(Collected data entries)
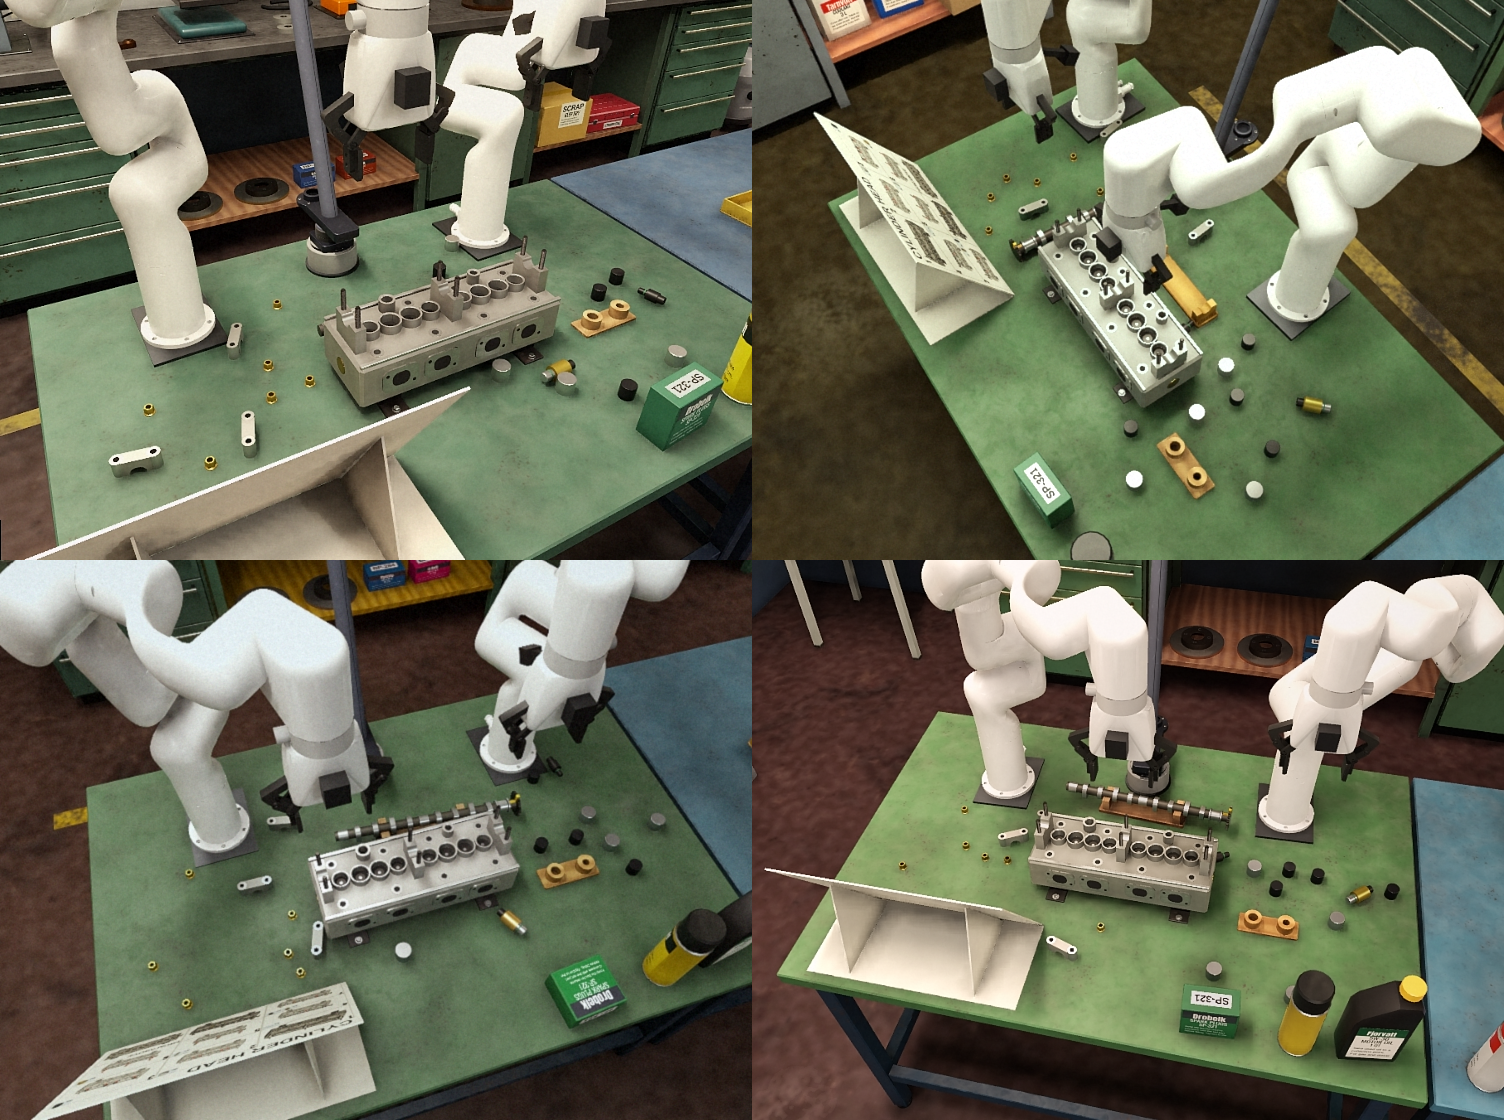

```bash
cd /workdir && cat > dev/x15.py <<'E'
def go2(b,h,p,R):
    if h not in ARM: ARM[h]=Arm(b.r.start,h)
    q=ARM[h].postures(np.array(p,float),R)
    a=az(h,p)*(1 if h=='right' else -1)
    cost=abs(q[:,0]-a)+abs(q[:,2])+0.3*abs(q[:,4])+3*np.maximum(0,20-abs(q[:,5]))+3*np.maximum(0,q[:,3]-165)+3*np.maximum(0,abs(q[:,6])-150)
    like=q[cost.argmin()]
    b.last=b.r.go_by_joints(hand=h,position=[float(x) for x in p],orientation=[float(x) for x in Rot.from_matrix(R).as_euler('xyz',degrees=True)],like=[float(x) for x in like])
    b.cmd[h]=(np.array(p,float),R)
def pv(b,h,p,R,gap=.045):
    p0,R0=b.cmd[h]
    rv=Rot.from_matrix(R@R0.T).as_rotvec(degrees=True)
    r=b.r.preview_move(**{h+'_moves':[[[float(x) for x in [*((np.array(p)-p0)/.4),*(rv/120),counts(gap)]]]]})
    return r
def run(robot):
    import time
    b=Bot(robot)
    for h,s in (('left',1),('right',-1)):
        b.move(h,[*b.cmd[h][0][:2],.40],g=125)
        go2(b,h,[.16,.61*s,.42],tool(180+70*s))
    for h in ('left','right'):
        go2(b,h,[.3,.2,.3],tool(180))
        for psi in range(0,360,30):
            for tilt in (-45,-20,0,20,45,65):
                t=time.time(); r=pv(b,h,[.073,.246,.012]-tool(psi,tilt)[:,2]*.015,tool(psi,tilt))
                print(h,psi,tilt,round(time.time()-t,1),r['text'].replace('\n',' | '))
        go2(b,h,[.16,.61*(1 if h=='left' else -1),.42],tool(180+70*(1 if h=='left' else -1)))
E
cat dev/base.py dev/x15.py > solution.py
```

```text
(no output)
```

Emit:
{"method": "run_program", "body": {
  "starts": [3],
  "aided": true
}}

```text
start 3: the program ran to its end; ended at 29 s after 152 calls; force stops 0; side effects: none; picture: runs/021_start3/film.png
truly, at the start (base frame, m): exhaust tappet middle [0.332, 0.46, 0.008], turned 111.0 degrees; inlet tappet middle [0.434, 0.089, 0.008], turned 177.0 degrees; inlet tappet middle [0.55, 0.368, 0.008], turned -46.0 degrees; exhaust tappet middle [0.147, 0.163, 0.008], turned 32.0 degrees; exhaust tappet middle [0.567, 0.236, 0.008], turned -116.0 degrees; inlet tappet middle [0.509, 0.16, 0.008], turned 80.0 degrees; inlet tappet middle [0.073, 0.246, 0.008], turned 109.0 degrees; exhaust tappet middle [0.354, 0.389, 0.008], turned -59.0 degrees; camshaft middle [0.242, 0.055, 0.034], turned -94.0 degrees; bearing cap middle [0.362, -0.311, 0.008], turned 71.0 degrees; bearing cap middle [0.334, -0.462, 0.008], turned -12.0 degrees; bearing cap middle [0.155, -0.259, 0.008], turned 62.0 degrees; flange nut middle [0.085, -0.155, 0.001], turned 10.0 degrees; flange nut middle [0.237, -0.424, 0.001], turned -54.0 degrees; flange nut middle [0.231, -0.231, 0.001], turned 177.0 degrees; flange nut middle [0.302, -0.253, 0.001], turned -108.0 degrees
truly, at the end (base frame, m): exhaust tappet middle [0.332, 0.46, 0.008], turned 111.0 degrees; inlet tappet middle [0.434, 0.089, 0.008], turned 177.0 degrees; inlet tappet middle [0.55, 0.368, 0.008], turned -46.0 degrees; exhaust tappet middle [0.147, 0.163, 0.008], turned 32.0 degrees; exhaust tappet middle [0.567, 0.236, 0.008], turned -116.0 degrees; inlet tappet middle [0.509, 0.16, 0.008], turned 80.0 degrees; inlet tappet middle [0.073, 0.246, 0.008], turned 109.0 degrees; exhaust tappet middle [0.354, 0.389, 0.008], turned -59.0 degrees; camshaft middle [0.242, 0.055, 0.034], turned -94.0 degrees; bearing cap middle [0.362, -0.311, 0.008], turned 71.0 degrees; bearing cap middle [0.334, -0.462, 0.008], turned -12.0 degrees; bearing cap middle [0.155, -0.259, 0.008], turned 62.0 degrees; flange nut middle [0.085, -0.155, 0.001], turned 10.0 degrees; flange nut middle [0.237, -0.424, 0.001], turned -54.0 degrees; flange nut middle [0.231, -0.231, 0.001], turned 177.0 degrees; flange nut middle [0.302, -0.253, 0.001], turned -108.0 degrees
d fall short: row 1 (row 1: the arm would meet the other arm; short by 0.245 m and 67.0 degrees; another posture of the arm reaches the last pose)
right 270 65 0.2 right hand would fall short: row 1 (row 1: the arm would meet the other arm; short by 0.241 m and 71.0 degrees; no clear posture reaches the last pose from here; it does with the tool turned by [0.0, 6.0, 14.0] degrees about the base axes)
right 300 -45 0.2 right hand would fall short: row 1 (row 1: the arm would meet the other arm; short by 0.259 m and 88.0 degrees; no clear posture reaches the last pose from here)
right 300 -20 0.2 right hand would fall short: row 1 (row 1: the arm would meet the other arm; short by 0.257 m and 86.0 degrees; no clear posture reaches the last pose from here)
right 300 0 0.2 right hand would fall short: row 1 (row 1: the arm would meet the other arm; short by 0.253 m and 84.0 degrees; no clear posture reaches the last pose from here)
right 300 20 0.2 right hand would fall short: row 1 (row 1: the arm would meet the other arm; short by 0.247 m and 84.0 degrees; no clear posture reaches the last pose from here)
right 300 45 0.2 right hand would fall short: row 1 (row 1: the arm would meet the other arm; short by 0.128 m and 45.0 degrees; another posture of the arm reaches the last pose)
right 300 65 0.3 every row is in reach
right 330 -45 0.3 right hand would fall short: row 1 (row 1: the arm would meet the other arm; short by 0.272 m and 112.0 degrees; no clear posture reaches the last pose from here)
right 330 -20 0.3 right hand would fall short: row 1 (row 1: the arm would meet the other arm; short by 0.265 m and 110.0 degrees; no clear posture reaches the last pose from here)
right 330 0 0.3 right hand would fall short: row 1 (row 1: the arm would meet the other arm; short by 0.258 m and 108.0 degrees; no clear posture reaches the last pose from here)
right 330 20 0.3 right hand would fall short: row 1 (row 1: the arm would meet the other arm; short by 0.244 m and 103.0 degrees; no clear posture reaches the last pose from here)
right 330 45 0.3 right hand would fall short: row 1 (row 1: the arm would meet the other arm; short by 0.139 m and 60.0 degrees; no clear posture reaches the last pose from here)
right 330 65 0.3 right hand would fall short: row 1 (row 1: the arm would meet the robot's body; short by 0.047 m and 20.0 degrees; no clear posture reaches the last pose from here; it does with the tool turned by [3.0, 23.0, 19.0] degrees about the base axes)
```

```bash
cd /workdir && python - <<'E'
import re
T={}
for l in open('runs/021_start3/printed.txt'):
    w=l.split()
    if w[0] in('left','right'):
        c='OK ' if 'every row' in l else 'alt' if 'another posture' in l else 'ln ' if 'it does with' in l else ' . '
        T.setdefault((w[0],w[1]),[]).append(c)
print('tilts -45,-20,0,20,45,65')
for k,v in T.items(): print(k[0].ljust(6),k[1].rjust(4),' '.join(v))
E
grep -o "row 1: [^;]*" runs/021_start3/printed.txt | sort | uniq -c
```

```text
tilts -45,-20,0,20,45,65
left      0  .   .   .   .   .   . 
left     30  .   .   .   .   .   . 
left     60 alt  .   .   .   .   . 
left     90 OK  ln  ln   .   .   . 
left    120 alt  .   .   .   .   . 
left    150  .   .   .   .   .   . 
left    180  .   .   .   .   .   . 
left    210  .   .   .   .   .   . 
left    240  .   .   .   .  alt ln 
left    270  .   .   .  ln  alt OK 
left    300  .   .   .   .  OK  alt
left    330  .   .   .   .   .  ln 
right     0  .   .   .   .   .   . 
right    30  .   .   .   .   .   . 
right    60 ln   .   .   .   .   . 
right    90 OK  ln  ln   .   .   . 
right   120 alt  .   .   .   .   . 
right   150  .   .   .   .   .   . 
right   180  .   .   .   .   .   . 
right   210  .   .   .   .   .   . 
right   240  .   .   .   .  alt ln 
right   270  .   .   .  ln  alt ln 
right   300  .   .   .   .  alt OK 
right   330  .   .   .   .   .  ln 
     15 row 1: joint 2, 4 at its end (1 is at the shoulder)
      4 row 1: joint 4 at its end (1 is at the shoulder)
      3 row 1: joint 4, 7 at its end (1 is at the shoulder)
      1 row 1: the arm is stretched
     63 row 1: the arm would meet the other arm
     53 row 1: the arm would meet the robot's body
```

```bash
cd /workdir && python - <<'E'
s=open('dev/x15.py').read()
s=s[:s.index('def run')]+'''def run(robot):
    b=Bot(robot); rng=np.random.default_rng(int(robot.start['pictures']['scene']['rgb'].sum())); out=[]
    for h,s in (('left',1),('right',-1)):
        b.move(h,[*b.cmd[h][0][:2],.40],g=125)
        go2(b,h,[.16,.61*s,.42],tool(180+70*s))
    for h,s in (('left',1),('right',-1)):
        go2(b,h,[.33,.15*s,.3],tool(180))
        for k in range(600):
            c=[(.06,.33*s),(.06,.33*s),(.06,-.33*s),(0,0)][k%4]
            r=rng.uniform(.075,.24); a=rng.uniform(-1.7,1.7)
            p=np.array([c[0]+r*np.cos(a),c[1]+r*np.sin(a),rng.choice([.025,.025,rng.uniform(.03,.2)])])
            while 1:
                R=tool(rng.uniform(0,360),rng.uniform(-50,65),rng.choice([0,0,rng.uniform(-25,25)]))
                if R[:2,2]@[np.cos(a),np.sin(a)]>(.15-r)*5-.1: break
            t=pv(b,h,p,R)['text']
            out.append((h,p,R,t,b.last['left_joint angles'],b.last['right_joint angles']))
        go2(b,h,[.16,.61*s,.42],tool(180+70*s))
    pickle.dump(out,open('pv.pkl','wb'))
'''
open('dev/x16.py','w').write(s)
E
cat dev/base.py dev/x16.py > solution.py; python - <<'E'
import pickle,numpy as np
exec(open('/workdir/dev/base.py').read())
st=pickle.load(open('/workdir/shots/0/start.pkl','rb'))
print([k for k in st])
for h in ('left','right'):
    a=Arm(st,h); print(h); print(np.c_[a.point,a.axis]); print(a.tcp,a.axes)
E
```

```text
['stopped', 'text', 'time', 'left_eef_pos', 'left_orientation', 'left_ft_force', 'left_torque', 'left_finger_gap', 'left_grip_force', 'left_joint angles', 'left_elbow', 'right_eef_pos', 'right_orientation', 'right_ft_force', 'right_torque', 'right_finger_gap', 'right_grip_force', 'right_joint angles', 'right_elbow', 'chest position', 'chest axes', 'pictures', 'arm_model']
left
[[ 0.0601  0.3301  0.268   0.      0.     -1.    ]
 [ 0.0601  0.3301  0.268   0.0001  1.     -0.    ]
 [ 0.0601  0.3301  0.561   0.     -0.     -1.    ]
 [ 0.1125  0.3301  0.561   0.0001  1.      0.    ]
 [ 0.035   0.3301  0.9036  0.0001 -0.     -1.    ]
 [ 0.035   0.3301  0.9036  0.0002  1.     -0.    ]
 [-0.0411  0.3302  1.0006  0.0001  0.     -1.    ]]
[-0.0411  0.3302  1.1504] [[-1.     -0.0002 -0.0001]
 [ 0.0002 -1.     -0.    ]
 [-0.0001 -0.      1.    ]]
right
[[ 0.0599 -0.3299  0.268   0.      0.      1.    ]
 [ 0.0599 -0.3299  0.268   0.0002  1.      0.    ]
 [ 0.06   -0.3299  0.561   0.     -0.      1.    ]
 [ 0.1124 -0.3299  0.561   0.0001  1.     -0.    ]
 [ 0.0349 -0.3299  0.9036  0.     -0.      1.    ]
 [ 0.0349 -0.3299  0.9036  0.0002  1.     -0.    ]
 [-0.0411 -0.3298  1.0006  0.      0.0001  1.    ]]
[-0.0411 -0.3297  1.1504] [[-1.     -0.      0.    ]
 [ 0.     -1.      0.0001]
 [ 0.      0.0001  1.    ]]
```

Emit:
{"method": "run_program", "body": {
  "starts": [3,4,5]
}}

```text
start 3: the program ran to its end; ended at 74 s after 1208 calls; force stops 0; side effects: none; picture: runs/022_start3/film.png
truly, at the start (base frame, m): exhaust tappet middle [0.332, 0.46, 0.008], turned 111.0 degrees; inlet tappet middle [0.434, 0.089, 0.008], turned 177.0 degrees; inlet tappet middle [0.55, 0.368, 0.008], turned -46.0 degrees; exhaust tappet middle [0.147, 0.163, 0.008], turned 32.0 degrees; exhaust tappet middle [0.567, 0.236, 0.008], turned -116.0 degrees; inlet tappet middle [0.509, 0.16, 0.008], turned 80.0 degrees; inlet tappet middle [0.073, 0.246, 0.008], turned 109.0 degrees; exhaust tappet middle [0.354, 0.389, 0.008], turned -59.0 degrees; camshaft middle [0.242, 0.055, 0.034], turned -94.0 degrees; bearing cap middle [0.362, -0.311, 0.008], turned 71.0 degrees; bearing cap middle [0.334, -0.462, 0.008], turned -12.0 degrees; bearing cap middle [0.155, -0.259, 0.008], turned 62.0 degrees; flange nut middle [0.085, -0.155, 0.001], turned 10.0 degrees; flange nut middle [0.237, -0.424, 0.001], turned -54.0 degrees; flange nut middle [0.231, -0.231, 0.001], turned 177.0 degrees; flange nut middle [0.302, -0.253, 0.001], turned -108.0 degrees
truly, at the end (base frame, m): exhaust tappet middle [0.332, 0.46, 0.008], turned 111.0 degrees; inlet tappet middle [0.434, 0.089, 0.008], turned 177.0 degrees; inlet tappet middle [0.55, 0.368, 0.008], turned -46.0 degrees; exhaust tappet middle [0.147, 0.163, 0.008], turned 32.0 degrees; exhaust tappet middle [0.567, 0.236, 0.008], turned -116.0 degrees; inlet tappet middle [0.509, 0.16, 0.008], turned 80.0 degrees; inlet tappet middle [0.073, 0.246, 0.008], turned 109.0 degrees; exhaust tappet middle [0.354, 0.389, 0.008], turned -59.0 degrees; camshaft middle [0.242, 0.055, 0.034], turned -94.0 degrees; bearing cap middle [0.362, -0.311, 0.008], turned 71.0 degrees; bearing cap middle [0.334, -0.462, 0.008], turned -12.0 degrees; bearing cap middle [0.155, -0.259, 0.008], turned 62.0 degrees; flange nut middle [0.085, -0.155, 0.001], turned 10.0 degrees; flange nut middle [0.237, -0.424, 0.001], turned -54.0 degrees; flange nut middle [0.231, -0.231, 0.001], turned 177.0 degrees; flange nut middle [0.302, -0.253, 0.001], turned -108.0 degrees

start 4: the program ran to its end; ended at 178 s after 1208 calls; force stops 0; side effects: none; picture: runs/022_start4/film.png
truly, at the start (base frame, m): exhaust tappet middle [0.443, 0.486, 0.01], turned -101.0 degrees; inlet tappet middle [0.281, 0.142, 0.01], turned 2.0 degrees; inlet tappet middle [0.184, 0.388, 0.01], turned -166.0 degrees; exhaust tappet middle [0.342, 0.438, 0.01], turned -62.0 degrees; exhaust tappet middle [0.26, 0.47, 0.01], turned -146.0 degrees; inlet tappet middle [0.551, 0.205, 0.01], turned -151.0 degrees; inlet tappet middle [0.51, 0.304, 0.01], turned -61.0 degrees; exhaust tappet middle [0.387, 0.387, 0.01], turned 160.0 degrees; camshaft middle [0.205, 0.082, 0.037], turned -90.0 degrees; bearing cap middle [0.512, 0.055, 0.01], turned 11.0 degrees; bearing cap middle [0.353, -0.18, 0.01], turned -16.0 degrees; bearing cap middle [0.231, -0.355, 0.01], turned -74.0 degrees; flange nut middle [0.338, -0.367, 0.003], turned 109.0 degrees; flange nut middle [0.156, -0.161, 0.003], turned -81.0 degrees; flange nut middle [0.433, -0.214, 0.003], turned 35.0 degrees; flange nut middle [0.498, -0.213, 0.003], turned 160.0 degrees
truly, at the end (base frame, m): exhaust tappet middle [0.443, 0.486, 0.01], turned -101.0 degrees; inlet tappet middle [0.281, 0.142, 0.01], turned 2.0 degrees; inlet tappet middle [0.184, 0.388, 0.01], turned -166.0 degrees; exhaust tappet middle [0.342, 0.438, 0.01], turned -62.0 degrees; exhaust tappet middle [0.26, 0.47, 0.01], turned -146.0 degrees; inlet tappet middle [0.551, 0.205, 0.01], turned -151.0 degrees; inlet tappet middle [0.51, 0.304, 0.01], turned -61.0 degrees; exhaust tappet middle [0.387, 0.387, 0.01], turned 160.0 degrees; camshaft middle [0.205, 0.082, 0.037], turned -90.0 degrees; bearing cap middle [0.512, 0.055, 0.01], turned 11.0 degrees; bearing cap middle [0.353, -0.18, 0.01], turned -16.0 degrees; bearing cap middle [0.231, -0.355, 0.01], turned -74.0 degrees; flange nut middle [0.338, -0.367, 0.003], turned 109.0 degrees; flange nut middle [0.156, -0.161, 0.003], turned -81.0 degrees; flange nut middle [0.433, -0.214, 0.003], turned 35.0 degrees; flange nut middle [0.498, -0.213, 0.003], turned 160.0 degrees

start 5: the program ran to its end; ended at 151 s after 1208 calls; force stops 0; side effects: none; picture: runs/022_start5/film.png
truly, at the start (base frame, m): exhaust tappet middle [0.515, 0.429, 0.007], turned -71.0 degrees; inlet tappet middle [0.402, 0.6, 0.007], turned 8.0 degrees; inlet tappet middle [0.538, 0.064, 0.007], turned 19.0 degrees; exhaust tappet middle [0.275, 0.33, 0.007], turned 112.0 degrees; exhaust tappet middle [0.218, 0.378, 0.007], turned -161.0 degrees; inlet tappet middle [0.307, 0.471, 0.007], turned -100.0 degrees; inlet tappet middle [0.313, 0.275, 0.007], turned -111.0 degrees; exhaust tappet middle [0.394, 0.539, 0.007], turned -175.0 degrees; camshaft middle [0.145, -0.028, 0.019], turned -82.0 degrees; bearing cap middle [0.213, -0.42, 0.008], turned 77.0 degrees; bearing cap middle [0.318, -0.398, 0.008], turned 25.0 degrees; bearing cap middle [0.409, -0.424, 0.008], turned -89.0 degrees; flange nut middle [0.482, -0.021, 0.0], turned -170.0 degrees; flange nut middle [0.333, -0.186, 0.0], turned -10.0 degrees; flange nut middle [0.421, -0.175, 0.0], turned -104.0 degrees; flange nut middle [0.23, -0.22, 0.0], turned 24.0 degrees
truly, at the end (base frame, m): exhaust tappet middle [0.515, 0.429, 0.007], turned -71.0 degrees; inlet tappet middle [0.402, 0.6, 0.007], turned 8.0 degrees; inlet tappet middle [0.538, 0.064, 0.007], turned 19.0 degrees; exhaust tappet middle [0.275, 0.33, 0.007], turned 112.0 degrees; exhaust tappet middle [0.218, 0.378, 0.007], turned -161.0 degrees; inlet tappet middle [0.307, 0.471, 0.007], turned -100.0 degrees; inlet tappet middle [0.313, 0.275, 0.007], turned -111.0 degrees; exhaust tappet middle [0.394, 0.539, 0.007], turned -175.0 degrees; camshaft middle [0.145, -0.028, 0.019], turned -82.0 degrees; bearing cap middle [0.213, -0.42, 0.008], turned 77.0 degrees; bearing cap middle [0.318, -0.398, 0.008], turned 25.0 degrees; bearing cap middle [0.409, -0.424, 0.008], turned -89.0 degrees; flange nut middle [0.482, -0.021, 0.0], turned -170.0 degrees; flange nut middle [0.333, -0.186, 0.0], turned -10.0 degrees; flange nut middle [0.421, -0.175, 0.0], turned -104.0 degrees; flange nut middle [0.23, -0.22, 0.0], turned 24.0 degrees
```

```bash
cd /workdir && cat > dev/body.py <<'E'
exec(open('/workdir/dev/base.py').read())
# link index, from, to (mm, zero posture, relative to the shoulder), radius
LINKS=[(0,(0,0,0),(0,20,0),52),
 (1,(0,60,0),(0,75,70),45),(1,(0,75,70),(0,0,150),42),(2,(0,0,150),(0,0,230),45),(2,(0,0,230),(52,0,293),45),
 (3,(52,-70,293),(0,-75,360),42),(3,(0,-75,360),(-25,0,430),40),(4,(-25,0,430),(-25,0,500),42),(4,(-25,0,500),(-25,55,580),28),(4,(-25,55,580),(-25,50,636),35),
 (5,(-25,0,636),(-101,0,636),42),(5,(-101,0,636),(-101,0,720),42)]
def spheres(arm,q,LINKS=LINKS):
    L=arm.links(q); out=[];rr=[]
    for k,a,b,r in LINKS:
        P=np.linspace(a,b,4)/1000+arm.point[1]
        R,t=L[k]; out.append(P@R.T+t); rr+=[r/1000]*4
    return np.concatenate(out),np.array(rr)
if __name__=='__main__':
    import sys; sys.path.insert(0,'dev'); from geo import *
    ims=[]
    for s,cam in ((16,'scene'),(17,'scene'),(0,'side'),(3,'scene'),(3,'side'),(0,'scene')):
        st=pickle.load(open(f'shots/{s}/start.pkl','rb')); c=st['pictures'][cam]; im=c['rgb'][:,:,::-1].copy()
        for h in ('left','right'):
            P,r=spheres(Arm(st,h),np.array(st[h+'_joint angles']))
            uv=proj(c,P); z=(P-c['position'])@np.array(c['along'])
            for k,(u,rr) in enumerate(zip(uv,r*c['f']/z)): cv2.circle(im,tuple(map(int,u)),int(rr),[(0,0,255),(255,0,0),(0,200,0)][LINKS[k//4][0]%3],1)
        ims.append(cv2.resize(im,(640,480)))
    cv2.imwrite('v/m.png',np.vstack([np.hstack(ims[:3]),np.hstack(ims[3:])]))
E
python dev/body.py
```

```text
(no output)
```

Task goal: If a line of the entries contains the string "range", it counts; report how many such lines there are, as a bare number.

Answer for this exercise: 2